Alors quand elle se blesse avant de rentrer au lycée, elle se redirige naturellement vers le théâtre, option lourde. Après le choc esthétique qu’elle vit en assistant aux Naufragés du Fol Espoir d’Ariane Mnouchkine, elle fréquente assidûment les théâtres et réalise qu’elle veut devenir actrice.
Le bac en poche, elle renonce à l’université pour passer une année tranquille au Conservatoire de Poitiers avant de rentrer en Cepit, un cycle de deux ans qui prépare à l’entrée aux grandes écoles de jeu : “Nous étions seulement huit élèves, nous avions cinquante heures de cours par semaine, c’était très intense.”
Puis elle rentre au Conservatoire dès la première année préparatoire et découvre Paris : “C’était un peu rude de me retrouver d’un seul coup à Paris dans une classe de trente personnes que je ne connaissais pas, j’avais jusque-là un rapport très intime au théâtre.” Parfois frustrée par les lectures, elle s’affirme véritablement sur le plateau.
Lucide, elle s’estime encore trop jeune pour avoir des désirs de mises en scène mais son vœu le plus cher est de poursuivre l’aventure avec les gens rencontrés pendant ces trois années au Conservatoire : “Nous avons construit quelque chose de très beau ensemble, je m’y sens à l’aise et j’ai envie de continuer à travailler avec eux.”
Florent Hu
“Mes parents m’ont inscrit en théâtre pour canaliser mon énergie, nous confie-t-il, mais je vivais dans un tout petit village dans le Nord où l’accès à la culture était très difficile.” Pendant longtemps donc, sa seule fenêtre sur le théâtre sera constituée de cette troupe amateur qu’il retrouvait chaque semaine et qu’il suivra pendant neuf ans.
“Avec notre professeur Anne Lepla, nous avons énormément travaillé sur l’improvisation et le théâtre contemporain, notamment celui de Rodrigo García.

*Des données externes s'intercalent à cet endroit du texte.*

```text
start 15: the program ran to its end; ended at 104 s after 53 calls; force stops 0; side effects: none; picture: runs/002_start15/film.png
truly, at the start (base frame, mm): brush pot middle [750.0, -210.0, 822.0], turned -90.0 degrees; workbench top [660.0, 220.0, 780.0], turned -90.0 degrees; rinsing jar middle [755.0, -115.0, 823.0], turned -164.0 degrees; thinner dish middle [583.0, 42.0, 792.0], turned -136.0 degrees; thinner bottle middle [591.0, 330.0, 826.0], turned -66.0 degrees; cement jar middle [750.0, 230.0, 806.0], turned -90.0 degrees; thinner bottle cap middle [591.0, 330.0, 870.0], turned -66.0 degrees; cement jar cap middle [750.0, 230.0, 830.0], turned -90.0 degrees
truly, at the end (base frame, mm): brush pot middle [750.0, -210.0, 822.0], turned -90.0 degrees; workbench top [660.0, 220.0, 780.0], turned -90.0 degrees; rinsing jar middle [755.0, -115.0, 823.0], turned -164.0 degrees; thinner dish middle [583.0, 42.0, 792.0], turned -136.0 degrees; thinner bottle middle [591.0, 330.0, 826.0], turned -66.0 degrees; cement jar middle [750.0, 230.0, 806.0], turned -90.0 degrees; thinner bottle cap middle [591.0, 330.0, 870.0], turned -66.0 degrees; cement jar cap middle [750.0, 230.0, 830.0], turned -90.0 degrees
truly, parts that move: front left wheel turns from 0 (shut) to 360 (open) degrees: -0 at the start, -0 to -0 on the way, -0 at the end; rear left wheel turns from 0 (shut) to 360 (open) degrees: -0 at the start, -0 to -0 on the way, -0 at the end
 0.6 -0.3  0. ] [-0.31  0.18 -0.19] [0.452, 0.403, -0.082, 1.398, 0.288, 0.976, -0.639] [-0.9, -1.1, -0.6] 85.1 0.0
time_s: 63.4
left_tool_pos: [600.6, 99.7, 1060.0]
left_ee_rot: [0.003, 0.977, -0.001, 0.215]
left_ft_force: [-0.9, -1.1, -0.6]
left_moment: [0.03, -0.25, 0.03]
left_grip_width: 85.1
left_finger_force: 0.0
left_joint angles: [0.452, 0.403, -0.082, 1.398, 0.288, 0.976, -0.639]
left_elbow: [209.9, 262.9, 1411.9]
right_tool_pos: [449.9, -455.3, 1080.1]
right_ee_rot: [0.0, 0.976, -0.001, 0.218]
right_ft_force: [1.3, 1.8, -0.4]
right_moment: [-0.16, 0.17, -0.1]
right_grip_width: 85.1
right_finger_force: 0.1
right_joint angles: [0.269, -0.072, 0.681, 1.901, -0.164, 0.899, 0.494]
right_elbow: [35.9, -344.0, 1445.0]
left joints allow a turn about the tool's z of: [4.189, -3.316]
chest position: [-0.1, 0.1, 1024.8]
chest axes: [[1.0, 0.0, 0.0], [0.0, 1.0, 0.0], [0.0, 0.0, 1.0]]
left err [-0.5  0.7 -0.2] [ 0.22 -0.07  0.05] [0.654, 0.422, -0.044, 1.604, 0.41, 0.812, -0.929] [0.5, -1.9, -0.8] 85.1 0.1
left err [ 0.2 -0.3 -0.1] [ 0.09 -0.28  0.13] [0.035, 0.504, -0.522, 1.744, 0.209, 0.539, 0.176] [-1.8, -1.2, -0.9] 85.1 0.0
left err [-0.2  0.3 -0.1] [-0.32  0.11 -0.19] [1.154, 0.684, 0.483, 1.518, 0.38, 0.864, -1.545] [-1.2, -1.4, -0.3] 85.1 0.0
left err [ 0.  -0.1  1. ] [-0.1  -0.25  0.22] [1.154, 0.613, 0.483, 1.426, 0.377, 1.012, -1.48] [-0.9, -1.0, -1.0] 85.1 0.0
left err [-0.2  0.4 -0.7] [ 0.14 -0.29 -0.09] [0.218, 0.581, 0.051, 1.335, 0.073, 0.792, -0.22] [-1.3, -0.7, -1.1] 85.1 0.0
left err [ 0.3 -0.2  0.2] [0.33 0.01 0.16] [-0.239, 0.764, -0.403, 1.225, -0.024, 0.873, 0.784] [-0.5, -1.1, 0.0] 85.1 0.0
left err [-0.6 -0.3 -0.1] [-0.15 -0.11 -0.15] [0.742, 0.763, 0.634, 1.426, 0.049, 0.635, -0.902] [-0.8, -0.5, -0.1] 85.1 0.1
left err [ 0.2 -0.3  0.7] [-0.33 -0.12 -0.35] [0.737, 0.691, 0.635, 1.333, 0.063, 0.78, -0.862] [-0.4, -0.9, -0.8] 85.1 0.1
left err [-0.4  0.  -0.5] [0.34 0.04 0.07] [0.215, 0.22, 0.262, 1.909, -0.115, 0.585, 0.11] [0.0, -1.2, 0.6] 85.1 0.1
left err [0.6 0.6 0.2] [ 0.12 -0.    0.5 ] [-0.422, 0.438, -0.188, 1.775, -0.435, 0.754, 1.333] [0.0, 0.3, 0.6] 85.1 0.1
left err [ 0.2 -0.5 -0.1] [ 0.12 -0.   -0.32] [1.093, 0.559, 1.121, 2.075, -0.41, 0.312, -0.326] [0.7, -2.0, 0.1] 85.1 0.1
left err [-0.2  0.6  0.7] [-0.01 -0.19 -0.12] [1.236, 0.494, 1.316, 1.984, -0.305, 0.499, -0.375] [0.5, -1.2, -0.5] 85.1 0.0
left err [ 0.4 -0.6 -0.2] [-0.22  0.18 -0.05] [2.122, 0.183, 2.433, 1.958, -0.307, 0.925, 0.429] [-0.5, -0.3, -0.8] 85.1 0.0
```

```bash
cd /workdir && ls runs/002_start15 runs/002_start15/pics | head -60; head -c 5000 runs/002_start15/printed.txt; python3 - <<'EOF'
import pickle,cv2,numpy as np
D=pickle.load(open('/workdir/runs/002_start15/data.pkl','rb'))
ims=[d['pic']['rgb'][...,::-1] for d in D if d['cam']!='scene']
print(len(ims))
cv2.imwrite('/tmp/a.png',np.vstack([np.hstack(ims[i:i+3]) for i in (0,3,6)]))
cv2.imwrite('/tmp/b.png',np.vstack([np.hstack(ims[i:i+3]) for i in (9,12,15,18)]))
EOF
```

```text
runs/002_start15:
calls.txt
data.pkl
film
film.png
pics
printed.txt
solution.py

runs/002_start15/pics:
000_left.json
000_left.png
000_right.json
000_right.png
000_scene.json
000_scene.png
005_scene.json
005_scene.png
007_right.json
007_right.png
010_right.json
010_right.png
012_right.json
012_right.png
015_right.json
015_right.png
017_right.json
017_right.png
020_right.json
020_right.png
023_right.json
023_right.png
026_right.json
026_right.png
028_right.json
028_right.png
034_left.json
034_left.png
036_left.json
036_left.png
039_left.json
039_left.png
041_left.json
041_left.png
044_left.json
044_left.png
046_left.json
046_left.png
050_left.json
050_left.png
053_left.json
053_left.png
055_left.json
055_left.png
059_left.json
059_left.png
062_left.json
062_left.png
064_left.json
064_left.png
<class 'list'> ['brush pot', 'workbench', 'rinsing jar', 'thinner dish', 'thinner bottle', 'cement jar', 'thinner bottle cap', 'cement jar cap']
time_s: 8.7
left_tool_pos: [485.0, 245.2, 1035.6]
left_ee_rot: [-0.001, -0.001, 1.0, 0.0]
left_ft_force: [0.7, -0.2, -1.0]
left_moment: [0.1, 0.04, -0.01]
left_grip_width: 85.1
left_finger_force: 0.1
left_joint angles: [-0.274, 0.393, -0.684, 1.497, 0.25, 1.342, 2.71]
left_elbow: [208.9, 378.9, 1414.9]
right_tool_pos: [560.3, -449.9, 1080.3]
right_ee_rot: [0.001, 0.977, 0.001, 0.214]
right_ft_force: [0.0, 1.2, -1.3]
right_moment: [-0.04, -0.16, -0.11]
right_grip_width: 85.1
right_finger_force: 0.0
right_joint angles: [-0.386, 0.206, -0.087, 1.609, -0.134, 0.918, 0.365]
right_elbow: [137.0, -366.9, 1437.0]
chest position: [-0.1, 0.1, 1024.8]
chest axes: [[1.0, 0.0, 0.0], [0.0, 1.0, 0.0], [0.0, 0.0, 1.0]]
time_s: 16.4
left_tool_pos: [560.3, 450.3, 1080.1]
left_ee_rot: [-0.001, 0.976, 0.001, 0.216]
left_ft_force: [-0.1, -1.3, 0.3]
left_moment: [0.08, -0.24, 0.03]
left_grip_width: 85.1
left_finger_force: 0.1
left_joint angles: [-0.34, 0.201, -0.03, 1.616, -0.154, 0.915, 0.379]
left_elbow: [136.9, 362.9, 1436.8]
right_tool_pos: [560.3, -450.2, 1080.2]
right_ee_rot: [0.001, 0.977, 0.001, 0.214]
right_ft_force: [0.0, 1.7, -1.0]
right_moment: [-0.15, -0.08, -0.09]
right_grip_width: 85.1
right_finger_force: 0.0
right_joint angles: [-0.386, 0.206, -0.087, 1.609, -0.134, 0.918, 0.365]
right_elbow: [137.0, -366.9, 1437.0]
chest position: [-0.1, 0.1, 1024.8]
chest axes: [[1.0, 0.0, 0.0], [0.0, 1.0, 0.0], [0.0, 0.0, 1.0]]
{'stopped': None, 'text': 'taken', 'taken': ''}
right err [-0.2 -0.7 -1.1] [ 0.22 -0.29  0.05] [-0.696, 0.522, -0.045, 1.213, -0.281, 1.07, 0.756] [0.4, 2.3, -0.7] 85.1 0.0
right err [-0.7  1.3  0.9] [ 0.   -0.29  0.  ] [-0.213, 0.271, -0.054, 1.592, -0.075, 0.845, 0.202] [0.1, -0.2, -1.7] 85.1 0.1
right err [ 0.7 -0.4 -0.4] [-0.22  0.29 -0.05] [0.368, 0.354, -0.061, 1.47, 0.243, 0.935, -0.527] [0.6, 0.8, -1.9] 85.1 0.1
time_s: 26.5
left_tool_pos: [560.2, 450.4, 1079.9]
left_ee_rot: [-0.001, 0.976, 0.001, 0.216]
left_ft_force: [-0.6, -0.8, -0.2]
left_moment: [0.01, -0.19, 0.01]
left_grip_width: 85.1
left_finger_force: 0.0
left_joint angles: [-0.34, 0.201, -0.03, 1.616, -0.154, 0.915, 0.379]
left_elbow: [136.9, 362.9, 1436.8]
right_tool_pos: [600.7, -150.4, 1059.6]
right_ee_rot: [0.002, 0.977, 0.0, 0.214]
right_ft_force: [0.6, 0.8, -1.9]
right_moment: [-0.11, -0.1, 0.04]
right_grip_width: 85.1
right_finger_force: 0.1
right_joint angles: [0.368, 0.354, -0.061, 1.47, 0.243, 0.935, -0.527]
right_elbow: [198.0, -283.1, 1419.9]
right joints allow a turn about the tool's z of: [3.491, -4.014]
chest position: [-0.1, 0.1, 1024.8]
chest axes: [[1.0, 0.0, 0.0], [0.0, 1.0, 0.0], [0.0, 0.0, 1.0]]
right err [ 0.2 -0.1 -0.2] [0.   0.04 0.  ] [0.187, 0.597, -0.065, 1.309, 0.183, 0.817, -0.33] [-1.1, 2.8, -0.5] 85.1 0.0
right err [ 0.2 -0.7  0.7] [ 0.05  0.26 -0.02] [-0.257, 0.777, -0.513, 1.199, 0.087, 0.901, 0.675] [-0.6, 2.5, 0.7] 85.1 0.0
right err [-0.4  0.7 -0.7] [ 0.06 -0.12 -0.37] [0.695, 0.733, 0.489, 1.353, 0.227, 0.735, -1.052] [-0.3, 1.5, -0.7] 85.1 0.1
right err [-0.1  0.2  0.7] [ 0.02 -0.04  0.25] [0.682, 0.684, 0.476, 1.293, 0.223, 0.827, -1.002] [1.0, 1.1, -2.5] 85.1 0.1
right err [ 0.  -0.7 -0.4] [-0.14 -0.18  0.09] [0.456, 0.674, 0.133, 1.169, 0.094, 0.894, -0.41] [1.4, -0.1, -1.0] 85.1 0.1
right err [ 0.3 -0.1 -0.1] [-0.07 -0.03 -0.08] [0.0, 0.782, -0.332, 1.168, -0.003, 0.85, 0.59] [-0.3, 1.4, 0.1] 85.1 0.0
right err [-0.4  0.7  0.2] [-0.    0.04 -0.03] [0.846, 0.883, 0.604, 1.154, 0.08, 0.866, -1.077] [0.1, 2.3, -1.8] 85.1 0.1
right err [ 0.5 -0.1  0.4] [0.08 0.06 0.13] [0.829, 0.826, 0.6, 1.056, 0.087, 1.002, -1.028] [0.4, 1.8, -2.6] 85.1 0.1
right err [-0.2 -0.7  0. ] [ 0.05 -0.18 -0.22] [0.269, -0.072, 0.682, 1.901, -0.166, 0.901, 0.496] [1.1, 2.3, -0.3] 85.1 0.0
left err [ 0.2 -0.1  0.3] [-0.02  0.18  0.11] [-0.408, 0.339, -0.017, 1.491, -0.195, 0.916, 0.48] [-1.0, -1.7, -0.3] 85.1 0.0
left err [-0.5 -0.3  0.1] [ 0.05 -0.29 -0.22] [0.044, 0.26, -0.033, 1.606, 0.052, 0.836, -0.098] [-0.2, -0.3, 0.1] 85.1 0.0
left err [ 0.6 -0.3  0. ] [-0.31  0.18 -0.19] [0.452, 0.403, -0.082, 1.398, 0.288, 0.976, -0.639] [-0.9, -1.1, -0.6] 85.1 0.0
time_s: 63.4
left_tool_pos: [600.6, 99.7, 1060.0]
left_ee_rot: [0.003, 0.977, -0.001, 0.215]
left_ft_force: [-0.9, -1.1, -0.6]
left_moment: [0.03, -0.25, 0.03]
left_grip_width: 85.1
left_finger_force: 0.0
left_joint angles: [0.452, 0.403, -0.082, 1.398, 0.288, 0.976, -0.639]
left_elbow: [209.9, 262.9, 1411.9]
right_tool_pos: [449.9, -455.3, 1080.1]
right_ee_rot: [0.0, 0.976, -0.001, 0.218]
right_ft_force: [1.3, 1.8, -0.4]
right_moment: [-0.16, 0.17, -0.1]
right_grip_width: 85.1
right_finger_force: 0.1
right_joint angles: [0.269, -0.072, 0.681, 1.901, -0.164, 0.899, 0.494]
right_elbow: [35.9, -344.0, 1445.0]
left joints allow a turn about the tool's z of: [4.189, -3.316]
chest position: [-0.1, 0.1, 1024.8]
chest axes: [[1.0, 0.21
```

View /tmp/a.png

Ce qui fait que, quand je suis arrivé au Cours Florent, à 19 ans, je n’avais quasi aucune formation classique. J’ai pris une claque !”
Bien qu’il n’ait jamais été amateur de l’enseignement scolaire, il a apprécié son retour au Conservatoire : “Contrairement à Florent, le Cons’ dispense un enseignement théorique et une histoire du théâtre très riches. Je me suis mis à beaucoup lire et à avoir envie de monter ma propre mise en scène.”
Il a d’ailleurs commencé à monter Roberto Zucco avant que Yann-Joël Collin ne lui propose d’en diriger la mise en scène, tout en lui donnant une place privilégiée de co-metteur en scène.